Neuronal Oscillations on Evolving Networks: Dynamics, Damage, Degradation, Decline, Dementia, and Death
Alain Goriely, Ellen Kuhl, Christian Bick

TL;DR
This paper models neurodegenerative disease progression as an evolving brain network influenced by toxic protein accumulation, showing that dynamic biomarkers can predict cognitive decline over a decade.
Contribution
It introduces a coupled physical process model combining reaction-diffusion transport and neuronal-mass dynamics on evolving brain networks, providing insights into disease progression.
Findings
Edge weight evolution has minor impact on disease progression
Dynamic biomarkers can predict cognitive decline over 10 years
Simulation of resting-state activity reflects disease stages
Abstract
Neurodegenerative diseases, such as Alzheimer's or Parkinson's disease, show characteristic degradation of structural brain networks.
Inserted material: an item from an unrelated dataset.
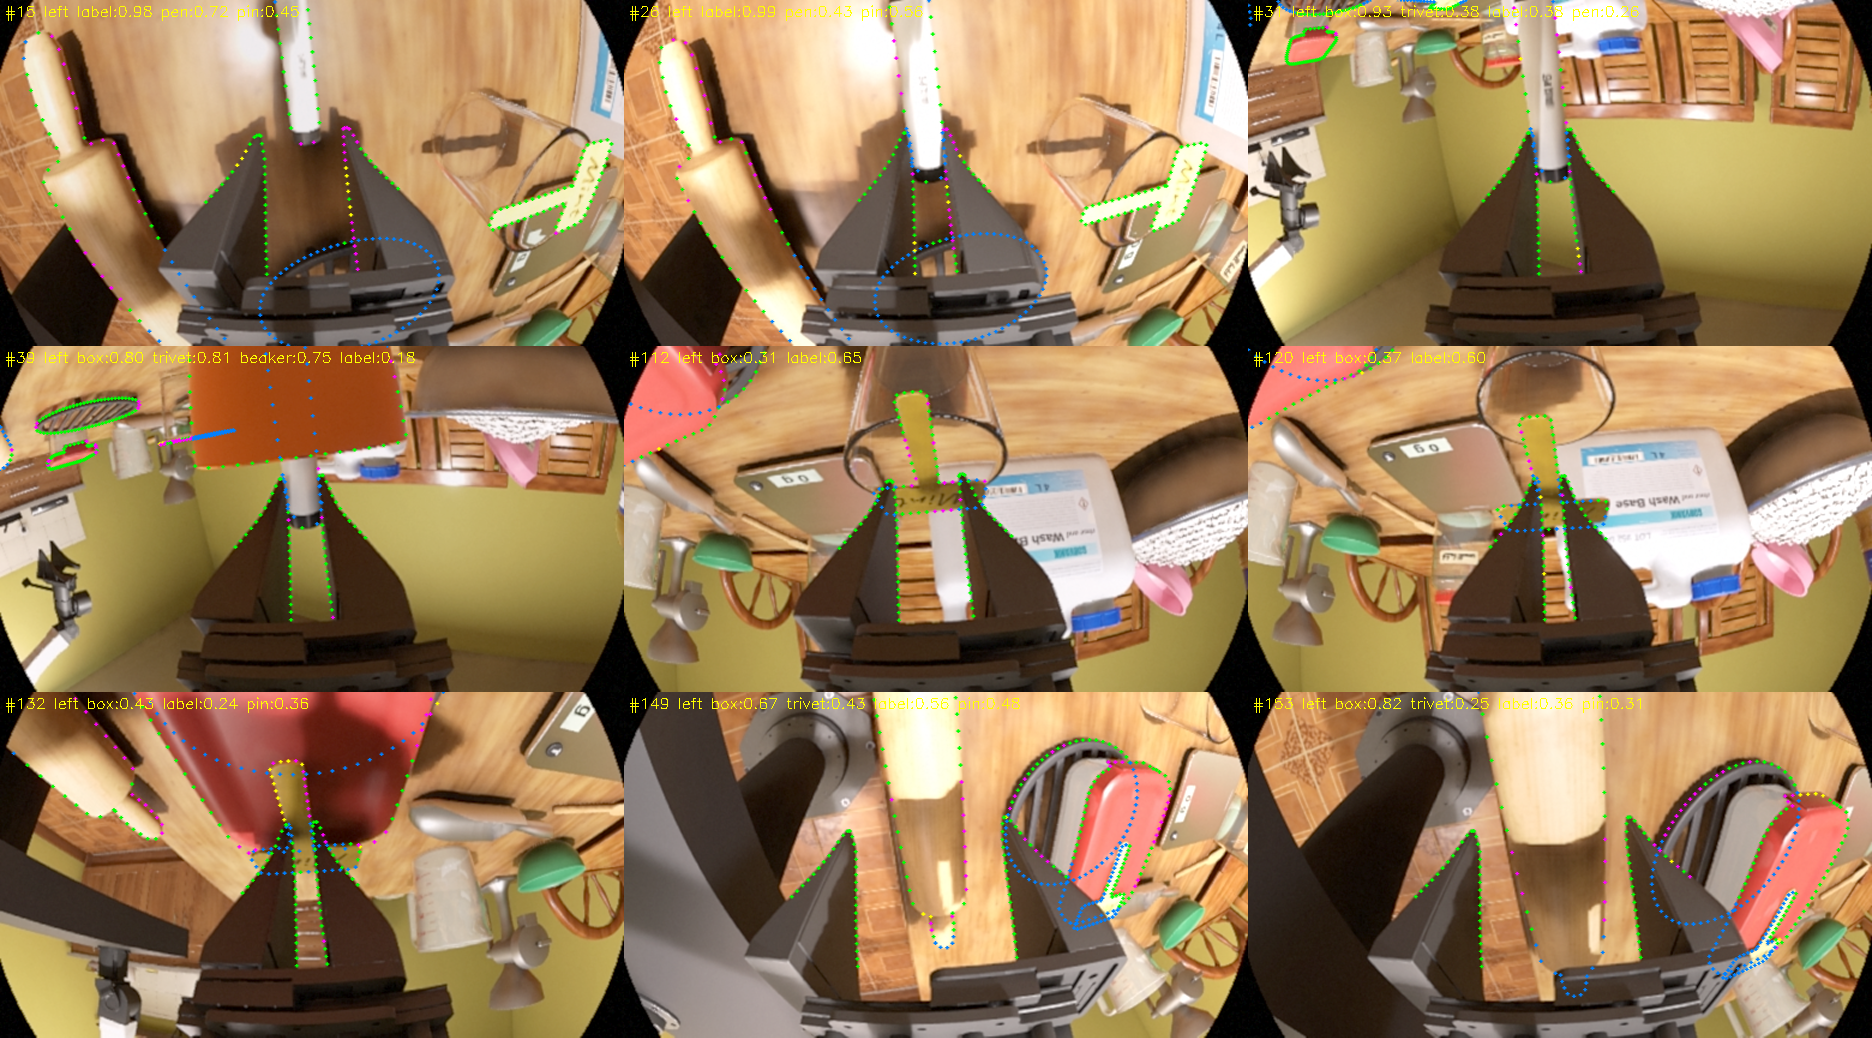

This degradation eventually leads to changes in the network dynamics and degradation of cognitive functions. Here, we model the progression in terms of coupled physical processes: The accumulation of toxic proteins, given by a nonlinear reaction-diffusion transport process, yields an evolving brain connectome characterized by weighted edges on which a neuronal-mass model evolves. The progression of the brain functions can be tested by simulating the resting-state activity on the evolving brain network. We show that while the evolution of edge weights plays a minor role in the overall progression of the disease, dynamic biomarkers predict a transition over a period of 10 years associated with strong cognitive decline.